Places I’ve visited in Europe

Strolling around Palma de Mallorca

Sailing into Palma de Mallorca is beautiful and a highlight is the ability to see the entire Cathedral – a very large building that can fill a photograph.

While is looks like your cruise ship is close to the city centre, it is about a 30 minute walk or a one-way taxi ride that costs approximately 10 Euros. Fortunately, the cruise terminal will provide a shuttle bus for 8 Euros, round trip. Taking the shuttle, you will pass by one of the largest marinas for private boats – it seems to go on forever!

The shuttle will drop you across the boulevard from the Cathedral, which is a great place to start your own personal tour. Once you cross the street, you will find an information centre and the first stop for the hop on, hop off bus. You will also be at the base of the cathedral, which includes several parks and a pedestrian street that has several coffee shops and cafés. This is a very walkable city and it is easy to slow down, stroll and just wander through its streets.

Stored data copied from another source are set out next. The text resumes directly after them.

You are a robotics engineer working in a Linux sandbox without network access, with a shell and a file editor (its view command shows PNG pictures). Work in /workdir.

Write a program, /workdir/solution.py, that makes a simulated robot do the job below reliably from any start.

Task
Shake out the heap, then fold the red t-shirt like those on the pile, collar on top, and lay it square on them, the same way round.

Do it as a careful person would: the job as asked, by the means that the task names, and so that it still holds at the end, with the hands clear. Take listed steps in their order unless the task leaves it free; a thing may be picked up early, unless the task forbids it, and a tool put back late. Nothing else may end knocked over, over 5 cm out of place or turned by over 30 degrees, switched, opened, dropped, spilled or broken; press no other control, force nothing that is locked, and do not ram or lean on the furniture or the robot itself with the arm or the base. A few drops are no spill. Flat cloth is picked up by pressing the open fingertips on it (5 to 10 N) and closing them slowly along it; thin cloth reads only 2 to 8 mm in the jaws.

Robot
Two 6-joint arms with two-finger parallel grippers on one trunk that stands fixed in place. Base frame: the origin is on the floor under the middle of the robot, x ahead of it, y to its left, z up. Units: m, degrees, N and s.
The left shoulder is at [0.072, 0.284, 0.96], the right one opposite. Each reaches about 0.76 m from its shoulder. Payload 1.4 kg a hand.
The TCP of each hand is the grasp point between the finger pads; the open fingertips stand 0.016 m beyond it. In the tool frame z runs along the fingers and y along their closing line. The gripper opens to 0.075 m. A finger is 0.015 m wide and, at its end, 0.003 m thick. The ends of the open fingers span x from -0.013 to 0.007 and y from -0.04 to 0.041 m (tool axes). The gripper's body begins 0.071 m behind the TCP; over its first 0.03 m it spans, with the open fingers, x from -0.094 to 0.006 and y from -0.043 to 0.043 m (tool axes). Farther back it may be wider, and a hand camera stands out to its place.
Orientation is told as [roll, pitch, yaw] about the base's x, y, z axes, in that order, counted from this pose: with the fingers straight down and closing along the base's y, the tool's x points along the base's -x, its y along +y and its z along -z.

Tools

If you want to get a good “lay of the land” or see more of the city, the hop on, hop off bus is a great option. It also includes a stop at the Bellver Castle that overlooks the city – giving you great views of the  harbour.

 

Changes at the port of Valletta

The first time I sailed into the Grand Harbour of Malta’s capital city, I was struck, as most people are, by the beauty of this place.  That was over eight years ago. I’ve sailed into this port three times now and, while it never gets old, there have been many improvements over the years.  From a cruise perspective, these changes make it so much easier to move from the port to the upper city and beyond.

Of course, you can still take a bus up to the main gate where there are buses to take you all over the island.  And there are plenty of taxis offering tours of various lengths. And even horse-drawn carriages. But now, there is also an elevator that will take you from the port to the Upper Barracca Gardens where you will find some of the best views of the harbour (and where they fire cannons).

For this trip, I did opt for a taxi so that my mother could see more of Malta. Our driver took us on a tour of part of the coastline. At the end, he dropped me off at the Upper Barracca Gardens and was able to drive my mother directly to the ship by showing the port authorities her cane. Sometimes, it is good to have this kind of assistance.

I spent the rest of my day wandering the streets of Valletta, visiting St. John’s Co-cathedral to see Caravaggio’s The Beheading of St. John and generally just enjoying being back in a place I love to visit.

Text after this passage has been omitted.